Avanzábamos por el sendero, subiendo y bajando colinas, sorteando raíces y afloramientos rocosos, hasta llegar al lugar llamado las Lajas Resbaladizas, donde el arroyo corre sobre una serie de anchas rocas planas, estancándose en algunos lugares, corriendo en otros. A los niños les encantan las Lajas Resbaladizas, sobre cuya pizarra se deslizan como por un tobogán. Cuando llegamos, bebí la fría agua dulce, la última del deshielo del verano. Zoë, Denny y Eve se quedaron en traje de baño y chapotearon en el agua. Zoë era lo suficientemente grande como para deslizarse sola por algunos tramos. En otros, Eve se quedaba arriba, desde donde la hacía descender con un suave empujón, y Denny abajo, para recibirla. Cuando las rocas estaban secas, tenían adherencia, pero mojadas resbalaban. Y Zoë se deslizaba entre risas y chillidos hasta ir a dar al agua fría de una poza, a los pies de Denny, quien la cargaba en brazos y se la llevaba a Eve para que volviera a tirarla antes de regresar a su puesto. Una y otra vez.

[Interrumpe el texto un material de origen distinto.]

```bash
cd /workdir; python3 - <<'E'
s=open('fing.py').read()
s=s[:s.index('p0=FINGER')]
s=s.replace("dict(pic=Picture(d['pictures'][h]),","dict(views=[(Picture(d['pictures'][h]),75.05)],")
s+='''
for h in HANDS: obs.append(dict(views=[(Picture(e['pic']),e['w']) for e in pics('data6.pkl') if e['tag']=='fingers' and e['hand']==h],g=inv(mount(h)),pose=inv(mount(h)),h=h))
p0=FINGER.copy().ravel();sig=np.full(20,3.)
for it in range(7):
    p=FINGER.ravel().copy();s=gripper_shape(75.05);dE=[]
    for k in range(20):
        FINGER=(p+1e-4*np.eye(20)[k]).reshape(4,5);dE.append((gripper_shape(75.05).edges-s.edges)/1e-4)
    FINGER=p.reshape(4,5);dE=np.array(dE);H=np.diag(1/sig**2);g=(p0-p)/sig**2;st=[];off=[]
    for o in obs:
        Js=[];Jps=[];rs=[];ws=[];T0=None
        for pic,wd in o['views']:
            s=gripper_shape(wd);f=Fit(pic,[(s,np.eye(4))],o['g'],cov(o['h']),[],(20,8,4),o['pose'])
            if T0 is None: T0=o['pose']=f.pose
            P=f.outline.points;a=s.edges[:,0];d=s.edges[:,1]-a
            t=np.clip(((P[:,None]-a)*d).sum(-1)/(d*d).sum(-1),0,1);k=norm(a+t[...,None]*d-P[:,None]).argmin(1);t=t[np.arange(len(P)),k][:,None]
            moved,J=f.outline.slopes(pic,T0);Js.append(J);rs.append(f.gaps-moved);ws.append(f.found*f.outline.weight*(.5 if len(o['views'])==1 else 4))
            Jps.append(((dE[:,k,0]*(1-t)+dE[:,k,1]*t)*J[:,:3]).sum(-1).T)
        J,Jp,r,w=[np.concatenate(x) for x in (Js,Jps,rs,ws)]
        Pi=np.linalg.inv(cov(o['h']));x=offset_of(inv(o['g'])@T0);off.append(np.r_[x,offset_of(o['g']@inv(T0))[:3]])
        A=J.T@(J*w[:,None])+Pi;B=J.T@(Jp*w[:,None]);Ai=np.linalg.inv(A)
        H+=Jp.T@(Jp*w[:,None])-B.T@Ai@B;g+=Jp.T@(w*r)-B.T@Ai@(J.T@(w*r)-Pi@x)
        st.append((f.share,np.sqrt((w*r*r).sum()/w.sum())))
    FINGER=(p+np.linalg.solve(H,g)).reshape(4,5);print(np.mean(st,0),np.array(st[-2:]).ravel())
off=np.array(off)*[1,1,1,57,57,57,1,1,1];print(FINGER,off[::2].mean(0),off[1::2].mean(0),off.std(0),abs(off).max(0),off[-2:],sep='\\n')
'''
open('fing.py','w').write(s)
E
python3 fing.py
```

A las personas, como a los perros, les encanta la repetición. Perseguir una pelota, recorrer la recta de un circuito de carreras, tirarse por un tobogán. Porque cada repetición es igual pero distinta al mismo tiempo. Denny llevaba a Zoë hasta donde estaba Eve, y regresaba a su lugar en la poza. Eve depositaba en el agua a Zoë, que gritaba y oponía una fingida resistencia antes de deslizarse hasta los brazos de su padre.
Hasta que, en una de las repeticiones, Eve puso a Zoë en el agua. Pero, en lugar de chillar y patalear, la niña encogió súbitamente las piernas para sacarlas del agua helada, haciéndole perder el equilibrio a su madre. Como pudo, Eve se las compuso para depositar a Zoë a salvo sobre una roca seca, pero su movimiento fue demasiado abrupto, demasiado repentino. Fue una reacción excesiva. Pisó las rocas que estaban bajo el agua, sin darse cuenta de lo resbaladizas que eran, como el hielo.